TripleModel mapping first

1.2

SHACL hook, bulk, ASK/CONSTRUCT

triplemodel[shacl]

1.3

Production GA (SPECS P0+P1)

post-1.3

Named graphs in apps if needed

Dataset APIs from TripleModel

Track upstream: TripleModel ROADMAP · SM-6 (SparqlModel 0.4 unified model)


Testing split

Concern

Owner

Literals, parse round-trip, subject URI

TripleModel

put, orphan, cascade

SparqlModel

Compiler, nested filters

SparqlModel

Session CRUD

SparqlModel

Cross-package contract

CI: pinned triplemodel + SparqlModel main


Anti-patterns

  • Adding python_to_term (or similar) only in SparqlModel graph.py

  • Implementing Turtle/JSON-LD parsers only in SparqlModel

  • Dynamic shadow TripleModel classes via exec (0.3 adapter — remove in 0.4)
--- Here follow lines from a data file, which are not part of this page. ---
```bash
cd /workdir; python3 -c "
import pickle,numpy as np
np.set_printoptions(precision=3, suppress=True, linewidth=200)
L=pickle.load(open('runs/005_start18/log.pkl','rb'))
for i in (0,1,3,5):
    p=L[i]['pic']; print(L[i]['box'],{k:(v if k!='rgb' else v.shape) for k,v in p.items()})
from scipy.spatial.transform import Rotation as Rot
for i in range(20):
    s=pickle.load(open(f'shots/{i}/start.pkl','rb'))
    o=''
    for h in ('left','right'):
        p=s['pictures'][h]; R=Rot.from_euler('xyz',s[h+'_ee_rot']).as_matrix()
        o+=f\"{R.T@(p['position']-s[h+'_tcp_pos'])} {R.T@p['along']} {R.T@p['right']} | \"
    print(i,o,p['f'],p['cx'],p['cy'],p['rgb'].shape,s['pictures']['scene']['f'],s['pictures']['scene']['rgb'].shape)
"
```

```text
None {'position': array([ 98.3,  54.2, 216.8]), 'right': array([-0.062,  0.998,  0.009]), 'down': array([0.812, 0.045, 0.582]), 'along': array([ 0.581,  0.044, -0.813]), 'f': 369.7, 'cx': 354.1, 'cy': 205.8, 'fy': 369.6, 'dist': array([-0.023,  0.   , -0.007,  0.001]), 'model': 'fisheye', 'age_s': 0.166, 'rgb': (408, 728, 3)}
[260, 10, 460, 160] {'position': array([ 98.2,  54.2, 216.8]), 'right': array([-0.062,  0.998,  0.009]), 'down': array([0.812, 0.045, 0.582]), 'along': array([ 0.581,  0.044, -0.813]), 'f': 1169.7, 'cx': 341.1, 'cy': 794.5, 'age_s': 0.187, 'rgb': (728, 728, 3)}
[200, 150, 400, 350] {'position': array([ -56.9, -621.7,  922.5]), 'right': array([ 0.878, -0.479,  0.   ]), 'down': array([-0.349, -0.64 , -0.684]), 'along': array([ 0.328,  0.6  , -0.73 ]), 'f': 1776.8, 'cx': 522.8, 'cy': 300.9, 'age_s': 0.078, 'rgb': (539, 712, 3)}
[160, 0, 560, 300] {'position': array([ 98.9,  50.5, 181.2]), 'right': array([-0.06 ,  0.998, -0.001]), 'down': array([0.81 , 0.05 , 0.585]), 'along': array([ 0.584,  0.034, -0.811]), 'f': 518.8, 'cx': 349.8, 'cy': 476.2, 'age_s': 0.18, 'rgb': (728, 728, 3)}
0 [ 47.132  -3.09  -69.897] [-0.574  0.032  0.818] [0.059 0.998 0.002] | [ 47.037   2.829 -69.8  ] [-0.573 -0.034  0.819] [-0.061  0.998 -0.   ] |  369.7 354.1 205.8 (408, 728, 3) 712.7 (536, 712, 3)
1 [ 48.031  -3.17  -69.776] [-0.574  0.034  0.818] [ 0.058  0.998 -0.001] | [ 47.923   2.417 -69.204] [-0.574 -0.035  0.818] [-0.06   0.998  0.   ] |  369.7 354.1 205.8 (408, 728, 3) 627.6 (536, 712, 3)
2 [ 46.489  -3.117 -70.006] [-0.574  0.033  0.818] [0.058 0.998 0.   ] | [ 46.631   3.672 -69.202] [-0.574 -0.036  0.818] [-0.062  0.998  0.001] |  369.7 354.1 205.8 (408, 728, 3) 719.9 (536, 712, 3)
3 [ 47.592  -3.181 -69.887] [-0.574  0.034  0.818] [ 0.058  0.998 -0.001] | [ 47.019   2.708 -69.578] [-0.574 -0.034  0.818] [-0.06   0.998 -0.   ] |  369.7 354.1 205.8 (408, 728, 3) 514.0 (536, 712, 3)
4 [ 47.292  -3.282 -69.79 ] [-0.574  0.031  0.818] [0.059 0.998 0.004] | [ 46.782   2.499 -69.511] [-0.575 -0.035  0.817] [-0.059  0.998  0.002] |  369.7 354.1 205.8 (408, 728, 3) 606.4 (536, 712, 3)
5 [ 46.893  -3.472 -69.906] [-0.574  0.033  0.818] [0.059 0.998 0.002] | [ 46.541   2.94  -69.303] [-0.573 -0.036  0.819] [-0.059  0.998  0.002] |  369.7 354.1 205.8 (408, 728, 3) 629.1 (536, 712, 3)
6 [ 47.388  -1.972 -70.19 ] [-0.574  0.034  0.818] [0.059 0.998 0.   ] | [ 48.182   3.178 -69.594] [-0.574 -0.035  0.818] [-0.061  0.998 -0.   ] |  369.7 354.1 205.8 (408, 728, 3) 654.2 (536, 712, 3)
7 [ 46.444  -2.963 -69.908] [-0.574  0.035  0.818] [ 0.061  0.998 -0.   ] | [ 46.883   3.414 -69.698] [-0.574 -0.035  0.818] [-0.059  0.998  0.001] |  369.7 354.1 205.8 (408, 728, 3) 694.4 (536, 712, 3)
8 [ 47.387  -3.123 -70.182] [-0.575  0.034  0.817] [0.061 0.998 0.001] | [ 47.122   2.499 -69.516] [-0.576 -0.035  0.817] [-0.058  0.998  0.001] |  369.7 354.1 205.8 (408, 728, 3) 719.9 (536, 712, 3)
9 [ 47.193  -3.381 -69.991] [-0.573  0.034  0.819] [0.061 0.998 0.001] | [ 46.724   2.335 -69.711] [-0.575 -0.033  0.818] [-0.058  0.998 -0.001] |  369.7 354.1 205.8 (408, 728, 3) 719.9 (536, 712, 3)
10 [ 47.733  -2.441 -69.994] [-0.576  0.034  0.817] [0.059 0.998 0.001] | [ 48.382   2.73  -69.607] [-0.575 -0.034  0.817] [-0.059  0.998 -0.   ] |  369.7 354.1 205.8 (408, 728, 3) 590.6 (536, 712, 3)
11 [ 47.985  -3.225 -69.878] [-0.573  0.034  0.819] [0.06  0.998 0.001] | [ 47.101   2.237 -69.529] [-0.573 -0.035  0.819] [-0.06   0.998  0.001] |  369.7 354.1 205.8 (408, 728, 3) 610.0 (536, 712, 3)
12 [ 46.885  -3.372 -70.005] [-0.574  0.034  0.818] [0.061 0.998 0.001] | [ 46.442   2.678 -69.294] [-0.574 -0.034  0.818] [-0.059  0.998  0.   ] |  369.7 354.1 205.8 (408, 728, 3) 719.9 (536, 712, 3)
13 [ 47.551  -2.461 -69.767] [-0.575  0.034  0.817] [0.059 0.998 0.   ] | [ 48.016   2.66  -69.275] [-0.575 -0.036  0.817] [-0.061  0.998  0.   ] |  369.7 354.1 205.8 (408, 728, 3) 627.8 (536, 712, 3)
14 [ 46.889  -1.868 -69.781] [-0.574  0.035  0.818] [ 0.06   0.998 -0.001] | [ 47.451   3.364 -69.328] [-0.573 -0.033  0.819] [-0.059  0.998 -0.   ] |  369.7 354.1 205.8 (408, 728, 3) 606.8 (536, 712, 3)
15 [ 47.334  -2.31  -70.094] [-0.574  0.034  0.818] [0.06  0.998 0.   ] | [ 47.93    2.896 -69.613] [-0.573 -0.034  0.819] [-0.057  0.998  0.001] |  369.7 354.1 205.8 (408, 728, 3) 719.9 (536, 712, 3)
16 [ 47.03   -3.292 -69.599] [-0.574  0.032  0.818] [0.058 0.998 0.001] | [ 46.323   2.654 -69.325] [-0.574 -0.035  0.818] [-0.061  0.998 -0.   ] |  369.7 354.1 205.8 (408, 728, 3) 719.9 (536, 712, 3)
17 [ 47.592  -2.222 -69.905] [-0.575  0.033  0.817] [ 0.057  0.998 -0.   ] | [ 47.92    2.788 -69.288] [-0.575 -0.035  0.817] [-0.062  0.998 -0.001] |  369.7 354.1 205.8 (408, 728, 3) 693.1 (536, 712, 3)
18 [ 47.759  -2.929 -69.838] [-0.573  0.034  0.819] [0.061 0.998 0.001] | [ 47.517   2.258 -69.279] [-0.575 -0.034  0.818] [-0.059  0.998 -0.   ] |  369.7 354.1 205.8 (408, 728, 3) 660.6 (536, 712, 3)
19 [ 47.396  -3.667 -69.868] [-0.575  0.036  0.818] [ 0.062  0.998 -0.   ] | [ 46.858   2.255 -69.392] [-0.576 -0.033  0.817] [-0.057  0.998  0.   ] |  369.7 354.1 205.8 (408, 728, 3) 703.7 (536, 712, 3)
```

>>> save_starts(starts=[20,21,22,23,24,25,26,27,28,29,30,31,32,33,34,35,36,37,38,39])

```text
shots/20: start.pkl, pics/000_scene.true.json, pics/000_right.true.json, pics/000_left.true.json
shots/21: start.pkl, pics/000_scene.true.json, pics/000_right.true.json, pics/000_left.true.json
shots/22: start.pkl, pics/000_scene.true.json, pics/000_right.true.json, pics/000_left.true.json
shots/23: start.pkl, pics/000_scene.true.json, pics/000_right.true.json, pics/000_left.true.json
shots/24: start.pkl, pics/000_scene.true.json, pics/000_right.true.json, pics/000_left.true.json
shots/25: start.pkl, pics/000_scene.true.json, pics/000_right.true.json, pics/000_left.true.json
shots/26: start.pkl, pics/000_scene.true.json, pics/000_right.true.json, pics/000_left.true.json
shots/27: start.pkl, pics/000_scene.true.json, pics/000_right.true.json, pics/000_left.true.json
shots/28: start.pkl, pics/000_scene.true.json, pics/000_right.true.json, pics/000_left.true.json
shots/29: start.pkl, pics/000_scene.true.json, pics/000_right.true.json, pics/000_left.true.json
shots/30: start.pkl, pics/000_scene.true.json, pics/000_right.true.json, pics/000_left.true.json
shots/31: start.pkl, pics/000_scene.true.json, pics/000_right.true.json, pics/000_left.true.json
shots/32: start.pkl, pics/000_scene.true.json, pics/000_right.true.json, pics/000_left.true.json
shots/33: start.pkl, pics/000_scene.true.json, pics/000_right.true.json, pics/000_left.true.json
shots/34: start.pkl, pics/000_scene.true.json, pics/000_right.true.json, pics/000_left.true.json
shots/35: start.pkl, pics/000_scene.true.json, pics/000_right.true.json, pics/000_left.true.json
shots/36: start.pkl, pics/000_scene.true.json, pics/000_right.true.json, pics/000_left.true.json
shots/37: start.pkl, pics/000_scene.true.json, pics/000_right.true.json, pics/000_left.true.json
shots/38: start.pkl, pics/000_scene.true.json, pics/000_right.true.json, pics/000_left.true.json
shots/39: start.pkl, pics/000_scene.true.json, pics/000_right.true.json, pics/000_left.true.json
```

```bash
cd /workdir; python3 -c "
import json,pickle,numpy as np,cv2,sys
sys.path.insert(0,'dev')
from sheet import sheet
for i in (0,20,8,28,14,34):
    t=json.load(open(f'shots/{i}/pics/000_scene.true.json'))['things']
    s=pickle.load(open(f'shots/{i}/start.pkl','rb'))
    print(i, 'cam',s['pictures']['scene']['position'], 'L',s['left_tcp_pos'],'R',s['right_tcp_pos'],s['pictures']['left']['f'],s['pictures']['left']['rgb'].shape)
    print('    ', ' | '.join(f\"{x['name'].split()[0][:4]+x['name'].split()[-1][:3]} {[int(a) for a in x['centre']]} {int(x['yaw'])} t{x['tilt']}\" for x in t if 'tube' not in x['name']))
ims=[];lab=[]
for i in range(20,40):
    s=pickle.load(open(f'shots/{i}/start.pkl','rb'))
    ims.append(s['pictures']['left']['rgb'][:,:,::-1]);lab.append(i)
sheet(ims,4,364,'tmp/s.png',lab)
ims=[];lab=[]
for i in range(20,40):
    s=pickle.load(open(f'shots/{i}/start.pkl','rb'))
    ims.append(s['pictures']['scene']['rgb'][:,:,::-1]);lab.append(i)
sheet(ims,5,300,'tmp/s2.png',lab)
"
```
  • Putting SPARQLSession or the query compiler in TripleModel

  • triplemodel importing sparqlmodel

  • Treating SparqlModel as a second mapping library instead of an ORM on top of TripleModel


Summary

TripleModel

SparqlModel

Role

Mapping engine

ORM

Dependency

Standalone

Requires TripleModel

Killer API

sync_to_graph / from_graph

session.put / session.query().where()

Model type

TripleModel

SPARQLModel(TripleModel)

New mapping work → TripleModel. New app persistence / SPARQL ergonomics → SparqlModel.